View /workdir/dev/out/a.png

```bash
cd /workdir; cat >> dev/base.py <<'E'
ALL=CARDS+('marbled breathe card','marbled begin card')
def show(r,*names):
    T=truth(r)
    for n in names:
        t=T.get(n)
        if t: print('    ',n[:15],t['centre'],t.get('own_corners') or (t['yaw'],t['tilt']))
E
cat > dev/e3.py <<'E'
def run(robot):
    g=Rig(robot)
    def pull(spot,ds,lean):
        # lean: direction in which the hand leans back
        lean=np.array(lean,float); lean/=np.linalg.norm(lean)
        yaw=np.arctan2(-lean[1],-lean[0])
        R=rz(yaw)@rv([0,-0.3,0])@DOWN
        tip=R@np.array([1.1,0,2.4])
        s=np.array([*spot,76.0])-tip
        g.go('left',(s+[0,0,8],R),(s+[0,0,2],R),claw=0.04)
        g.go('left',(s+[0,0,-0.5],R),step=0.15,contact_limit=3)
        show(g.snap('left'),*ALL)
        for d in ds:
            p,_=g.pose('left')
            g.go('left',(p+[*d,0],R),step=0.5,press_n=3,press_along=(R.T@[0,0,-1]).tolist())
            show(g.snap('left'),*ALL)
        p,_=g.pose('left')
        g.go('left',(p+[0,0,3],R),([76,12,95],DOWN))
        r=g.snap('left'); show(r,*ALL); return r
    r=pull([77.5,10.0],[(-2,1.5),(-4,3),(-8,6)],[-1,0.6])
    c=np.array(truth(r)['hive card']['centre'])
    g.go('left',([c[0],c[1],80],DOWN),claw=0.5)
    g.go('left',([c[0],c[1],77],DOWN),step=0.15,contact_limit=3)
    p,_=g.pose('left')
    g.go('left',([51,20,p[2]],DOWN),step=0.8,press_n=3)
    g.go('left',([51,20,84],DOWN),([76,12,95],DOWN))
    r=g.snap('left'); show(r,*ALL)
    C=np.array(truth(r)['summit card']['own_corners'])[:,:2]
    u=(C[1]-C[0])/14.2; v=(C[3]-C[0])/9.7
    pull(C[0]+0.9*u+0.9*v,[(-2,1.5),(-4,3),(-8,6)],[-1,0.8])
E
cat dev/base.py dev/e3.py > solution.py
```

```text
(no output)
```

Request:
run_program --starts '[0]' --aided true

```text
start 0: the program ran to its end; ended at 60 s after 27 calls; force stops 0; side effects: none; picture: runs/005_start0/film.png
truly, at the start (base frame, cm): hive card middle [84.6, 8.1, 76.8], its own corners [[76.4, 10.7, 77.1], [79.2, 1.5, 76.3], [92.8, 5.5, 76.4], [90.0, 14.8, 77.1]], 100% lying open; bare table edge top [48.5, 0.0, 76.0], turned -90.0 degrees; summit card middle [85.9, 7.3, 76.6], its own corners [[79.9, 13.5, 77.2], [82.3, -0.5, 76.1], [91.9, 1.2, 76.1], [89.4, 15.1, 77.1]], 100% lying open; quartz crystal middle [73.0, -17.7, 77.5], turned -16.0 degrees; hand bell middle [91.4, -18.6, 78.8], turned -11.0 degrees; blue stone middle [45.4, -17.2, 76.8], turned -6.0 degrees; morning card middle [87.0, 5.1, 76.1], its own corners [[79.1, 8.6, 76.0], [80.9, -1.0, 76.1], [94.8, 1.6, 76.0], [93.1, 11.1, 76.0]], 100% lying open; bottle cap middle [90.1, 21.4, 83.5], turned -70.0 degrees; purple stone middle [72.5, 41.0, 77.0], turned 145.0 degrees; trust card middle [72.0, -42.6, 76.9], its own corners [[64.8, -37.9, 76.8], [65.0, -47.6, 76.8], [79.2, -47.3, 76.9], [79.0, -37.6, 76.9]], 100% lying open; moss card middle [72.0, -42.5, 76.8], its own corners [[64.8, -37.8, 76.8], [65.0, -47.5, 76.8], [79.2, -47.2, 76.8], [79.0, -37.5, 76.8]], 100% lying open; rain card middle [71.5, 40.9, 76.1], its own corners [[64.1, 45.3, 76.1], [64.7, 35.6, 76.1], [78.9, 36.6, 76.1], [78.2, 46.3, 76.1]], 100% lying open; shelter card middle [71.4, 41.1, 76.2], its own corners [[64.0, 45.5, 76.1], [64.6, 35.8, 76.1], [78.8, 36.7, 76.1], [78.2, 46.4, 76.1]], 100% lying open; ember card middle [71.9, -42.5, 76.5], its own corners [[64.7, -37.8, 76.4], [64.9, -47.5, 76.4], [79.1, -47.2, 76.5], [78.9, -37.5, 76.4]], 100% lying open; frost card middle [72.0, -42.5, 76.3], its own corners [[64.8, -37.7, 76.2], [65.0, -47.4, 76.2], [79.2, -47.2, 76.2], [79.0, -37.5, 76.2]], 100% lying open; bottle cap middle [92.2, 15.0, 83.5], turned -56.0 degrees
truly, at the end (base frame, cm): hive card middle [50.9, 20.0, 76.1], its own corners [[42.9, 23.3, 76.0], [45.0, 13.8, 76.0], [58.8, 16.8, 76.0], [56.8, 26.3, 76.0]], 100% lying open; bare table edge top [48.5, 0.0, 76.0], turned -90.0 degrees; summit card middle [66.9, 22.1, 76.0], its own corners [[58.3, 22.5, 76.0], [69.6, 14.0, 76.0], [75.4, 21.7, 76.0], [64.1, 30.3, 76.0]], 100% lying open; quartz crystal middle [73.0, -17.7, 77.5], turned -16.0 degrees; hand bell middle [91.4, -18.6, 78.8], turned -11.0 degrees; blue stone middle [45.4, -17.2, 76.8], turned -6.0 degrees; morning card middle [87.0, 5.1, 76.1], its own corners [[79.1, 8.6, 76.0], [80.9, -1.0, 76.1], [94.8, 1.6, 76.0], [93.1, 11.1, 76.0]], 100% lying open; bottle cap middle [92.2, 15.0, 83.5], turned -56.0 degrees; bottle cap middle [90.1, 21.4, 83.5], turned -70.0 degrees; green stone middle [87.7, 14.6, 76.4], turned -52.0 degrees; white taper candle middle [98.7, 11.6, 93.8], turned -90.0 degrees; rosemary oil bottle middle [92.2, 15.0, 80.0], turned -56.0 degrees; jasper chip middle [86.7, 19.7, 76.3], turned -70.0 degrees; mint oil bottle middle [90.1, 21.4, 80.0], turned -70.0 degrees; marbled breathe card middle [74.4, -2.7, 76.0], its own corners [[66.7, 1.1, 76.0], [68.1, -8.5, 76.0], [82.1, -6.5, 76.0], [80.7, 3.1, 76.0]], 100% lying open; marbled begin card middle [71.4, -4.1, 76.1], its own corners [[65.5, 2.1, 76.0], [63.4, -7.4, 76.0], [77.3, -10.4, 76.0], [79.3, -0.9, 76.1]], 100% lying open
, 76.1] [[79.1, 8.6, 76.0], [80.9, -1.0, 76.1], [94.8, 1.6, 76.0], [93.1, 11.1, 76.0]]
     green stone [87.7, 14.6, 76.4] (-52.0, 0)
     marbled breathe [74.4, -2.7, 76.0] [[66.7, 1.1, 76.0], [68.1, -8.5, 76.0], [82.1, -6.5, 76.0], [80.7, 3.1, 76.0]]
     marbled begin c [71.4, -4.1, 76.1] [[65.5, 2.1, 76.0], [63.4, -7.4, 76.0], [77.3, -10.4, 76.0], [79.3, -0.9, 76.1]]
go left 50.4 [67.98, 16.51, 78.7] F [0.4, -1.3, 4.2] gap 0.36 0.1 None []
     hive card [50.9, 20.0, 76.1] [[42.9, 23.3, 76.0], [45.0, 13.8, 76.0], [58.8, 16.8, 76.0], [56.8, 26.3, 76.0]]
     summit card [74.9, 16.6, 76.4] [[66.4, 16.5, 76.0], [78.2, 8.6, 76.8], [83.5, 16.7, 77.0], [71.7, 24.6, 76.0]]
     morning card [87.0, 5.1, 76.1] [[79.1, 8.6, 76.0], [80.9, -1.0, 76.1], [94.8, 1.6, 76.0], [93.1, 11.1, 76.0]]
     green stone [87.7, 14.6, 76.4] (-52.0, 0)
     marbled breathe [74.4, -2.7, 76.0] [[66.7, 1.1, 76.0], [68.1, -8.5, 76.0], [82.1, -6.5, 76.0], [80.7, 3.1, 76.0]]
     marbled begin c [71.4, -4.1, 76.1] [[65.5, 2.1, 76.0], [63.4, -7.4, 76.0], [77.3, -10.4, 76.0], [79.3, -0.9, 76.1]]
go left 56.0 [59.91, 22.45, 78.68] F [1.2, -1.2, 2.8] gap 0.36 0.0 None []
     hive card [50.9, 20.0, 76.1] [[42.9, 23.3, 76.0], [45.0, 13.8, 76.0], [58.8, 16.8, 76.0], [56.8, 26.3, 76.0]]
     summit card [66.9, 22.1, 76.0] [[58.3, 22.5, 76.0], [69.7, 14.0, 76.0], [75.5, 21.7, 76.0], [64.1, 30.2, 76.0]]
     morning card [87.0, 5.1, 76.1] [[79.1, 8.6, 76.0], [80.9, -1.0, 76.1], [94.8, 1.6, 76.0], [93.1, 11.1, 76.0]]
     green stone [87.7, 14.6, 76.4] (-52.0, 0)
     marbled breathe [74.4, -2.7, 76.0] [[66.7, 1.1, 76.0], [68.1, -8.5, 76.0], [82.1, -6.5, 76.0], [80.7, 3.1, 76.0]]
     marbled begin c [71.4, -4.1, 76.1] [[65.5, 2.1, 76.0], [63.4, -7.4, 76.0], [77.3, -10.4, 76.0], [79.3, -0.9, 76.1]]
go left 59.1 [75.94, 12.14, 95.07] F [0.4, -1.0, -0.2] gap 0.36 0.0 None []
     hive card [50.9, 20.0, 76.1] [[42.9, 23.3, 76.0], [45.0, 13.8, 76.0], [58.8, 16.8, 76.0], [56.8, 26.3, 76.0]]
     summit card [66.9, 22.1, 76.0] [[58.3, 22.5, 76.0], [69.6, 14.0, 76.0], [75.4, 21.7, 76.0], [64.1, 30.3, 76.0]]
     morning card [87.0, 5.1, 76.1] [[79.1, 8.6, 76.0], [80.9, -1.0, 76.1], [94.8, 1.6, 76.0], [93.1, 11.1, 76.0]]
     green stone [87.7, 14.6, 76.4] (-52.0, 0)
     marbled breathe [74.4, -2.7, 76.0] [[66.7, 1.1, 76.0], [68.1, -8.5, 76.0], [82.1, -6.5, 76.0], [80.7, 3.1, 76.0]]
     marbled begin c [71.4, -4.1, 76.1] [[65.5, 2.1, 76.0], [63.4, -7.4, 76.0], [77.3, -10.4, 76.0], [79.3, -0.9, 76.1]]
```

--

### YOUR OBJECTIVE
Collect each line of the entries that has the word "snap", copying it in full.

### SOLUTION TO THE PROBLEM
        show(g.snap('left'),*ALL)
            show(g.snap('left'),*ALL)
        r=g.snap('left'); show(r,*ALL); return r
    r=g.snap('left'); show(r,*ALL)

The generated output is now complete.